C’est avec surprise que le bureau du Premier ministre a donc appris que Payette avait été accusée en 2011 de voies de fait au deuxième degré contre son conjoint à l’époque, accusations toutefois retirées. Elle avait également frappé et tué un piéton de façon accidentelle dans le Maryland, aux États-Unis en 2011, mais l’affaire avait été classée sans inculpation une année plus tard. Contrairement à l’ancien Premier ministre Stephen Harper, Trudeau a fait le choix de ne pas utiliser de comité consultatif chargé de l’aider à trouver un.e nouveau.elle gouverneur.e général.e.

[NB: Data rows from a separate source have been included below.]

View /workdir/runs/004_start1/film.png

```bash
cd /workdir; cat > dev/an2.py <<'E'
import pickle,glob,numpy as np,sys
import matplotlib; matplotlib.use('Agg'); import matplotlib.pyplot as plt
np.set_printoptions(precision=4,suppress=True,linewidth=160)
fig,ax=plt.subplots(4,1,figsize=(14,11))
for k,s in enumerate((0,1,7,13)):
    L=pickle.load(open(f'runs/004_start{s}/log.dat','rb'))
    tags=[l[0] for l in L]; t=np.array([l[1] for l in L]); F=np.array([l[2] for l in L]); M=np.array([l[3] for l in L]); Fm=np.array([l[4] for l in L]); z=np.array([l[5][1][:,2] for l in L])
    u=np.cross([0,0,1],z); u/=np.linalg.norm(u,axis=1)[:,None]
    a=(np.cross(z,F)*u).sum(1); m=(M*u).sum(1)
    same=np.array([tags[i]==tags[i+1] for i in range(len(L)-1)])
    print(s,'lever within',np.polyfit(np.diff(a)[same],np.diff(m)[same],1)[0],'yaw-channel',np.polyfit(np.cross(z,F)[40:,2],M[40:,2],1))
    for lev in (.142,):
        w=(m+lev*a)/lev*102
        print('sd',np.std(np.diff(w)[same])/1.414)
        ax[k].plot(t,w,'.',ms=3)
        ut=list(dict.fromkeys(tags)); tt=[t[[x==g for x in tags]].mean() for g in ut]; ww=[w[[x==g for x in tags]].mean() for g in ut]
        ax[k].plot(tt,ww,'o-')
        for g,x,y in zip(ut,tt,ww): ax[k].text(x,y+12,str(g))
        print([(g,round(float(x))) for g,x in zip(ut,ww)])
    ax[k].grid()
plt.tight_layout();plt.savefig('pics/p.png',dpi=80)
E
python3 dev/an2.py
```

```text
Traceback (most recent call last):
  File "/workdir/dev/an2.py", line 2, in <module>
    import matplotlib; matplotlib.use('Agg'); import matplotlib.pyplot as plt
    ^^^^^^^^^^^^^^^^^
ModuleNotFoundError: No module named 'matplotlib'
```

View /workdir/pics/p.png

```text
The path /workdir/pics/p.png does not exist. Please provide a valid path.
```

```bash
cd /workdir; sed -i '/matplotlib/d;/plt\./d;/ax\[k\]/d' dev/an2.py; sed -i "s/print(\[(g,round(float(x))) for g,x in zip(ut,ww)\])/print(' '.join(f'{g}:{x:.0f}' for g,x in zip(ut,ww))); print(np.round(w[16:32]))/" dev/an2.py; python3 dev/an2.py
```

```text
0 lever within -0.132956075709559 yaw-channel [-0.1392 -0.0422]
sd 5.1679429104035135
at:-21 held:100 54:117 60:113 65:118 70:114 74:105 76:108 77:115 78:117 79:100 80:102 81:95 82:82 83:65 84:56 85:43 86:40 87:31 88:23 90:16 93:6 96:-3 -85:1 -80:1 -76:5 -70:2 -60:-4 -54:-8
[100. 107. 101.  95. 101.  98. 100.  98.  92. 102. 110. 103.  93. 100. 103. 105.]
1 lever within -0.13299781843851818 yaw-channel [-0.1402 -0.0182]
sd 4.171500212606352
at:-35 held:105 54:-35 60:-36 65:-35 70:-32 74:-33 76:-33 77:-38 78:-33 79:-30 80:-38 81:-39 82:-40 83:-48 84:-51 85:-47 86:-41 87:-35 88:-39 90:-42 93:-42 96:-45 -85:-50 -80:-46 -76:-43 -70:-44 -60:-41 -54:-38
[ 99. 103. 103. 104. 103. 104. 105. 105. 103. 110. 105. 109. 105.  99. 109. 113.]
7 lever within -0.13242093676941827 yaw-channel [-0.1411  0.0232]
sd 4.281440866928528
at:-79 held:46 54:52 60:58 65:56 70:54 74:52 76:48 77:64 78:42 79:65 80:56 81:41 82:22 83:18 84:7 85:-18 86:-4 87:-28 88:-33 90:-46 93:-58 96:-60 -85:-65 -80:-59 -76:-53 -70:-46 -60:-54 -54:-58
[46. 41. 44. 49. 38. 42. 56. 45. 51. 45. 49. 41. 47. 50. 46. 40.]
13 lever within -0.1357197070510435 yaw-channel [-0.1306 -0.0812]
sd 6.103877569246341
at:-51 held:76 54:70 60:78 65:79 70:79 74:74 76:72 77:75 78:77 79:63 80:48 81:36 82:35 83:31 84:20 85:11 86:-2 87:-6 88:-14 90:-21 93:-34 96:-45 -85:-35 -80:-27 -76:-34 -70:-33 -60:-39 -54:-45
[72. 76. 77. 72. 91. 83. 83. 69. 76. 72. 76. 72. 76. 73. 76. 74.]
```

Avec un comité bien informé, Trudeau ne serait actuellement pas sur la sellette, en raison de son gouvernement minoritaire.

Appel au changement 

Le Premier ministre a nommé Payette en 2017, sous la recommandation de l’ancien Premier ministre Jean Chrétien. Son cabinet et lui-même se sont laissés séduire par le symbolisme derrière la vedette qu’est cette femme qui a voyagé dans l’espace, brouillant leur jugement. Malgré ses antécédents, Payette a servi l’image de marque libérale et féministe de Trudeau. Selon Dominic Leblanc, ministre des Affaires intergouvernementales, ce scandale démontre la nécessité de renforcer le processus de vérification. Plutôt que de nommer une célébrité,  la position devrait être remplie par une personne accomplie et qualifiée.

Les allégations de harcèlement ternissent non seulement la réputation de Payette, mais aussi l’image de la fonction de son poste. Même si le scandale en tant que tel n’a rien à voir avec son rôle dans la Constitution, il invite à se demander si le moment n’est pas venu de réformer le rôle de cette institution. 

Alors que le Premier ministre canadien Justin Trudeau est à la recherche d’un.e successeur.e, cette histoire nous encourage à questionner les lacunes de notre gouvernement démocratique, et la fonction du gouverneur.e général.e elle-même. La démission de Payette est peut-être l’occasion de repenser la position du chef de l’État, et même notre relation avec la Couronne.